Мое миролюбие обмануло ирландца, и он сказал смиренно:
— Нам без сына с землей не управиться, никак нам, мать, не управиться без него. Смотрите, сколько у меня ртов.
— Вижу, — сказал я. — От такой семьи грех не отдать одного солдата.
— Тебе хорошо говорить, проклятый янки! — закричала мать юноши. — Ты в огонь не полезешь, за тебя мой мальчик пойдет! Со всего света заманиваете христиан на смерть и на муку!
Она, видно, взошла на иммигрантский корабль не по доброй воле, по ней, лучше бы жить хоть и в черной нужде, а дома; она была из тех, кто знает своих сельчан, свой народ и свою веру, а человечество закрыто от них темнотой; где-то и оно есть, по страшно в нем, боязно и страшно. Такие люди и голодные могут оставаться счастливы, пока не покинут землю отцов.
— Есть в полку и янки, их у нас много, только не я, женщина. Моя родина подальше Ирландии. — Я пожалел ее. — Вы не оскорбили сына, ваше право просить его вернуться.
Опа устремилась к своему мальчику, но паровоз подал голос, стронул вагоны, и солдаты бросились к дверям, увлекая за собой и юношу. Он встал в дверях вагона и не шевелясь смотрел на сбившуюся в кучу семью, ошеломленную не меньше, чем если бы он вознесся к небесам или изошел вдруг адским пламенем.
День я провел во втором поезде, где штабной вагон, лазарет и половина рот. С наступлением сумерек мне хотелось быть в головном поезде, первому переезжать бревенчатые мосты, входить в темные лесные просеки, где стволы близко подходили к насыпи, а ели трогали окна и крышу вагонов, — где пройдем в безопасности мы, ничто не грозит и другой половине полка. Офицерских жен к ночи осталось с нами немного: четверо в первом поезде и жена Тадеуша Драма во втором, с Надин. Их соединил особый интерес: молодая полька родилась в Штатах, ее родители бежали за океан после крови 1831 года, она говорила по-польски, но не знала Польши, Варшавы, Кракова, всего, что сделалось второй любовью Надин, после Петербурга и Кавказа. К удивлению солдат и офицеров, они то и дело переходили на польский, а когда две прекрасные женщины говорят по-польски, вы слышите музыку, то грустную, то беспечную, и сердце самого грубого волонтера приходит в смущение.

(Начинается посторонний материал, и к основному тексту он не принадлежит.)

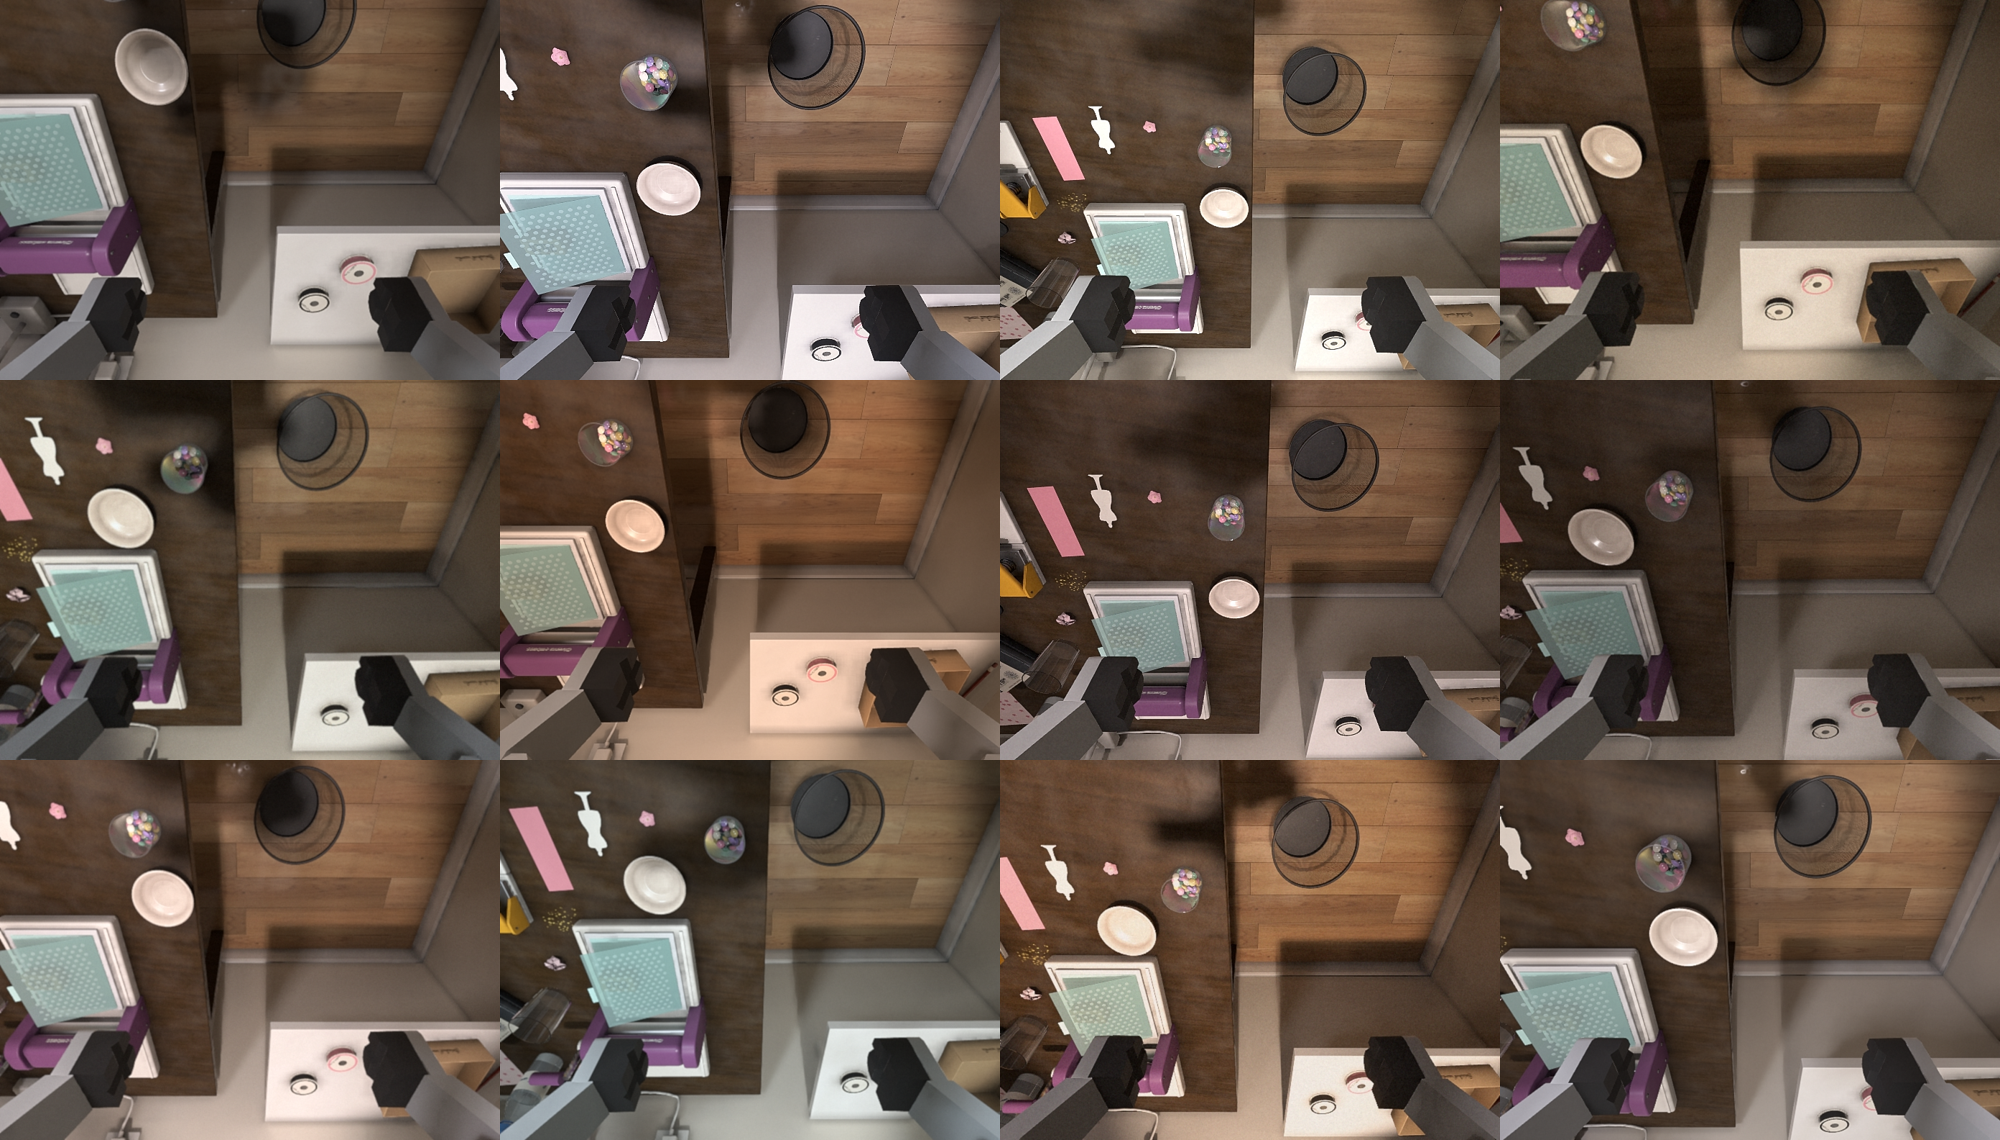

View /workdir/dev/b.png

Так мы ехали по темной земле, с поднятой кое-где пахотой, с таинственным к ночи кустарником, в черных лесных просеках, я с командирами рот в первом вагоне головного поезда, Надин и зеленый кузнечик Драма — в предпоследнем, штабном вагоне другого поезда. Два паровоза подавали друг другу голос, перекликались в сентябрьской ночи.
Около десяти вечера паровоз закричал, требуя дороги, но дороги не давали, и мы стали, пуская пар. Мы опустили окна: свет факелов вырывал из темноты редкий кустарник и насыпь. Выглянув из окна, я увидел паровозного машиниста, высунувшегося из будки, огонь факелов и людей, идущих к нам. В подвижном пламени трудно было рассмотреть одежду и лица: но, кажется, это приближались дорожные рабочие.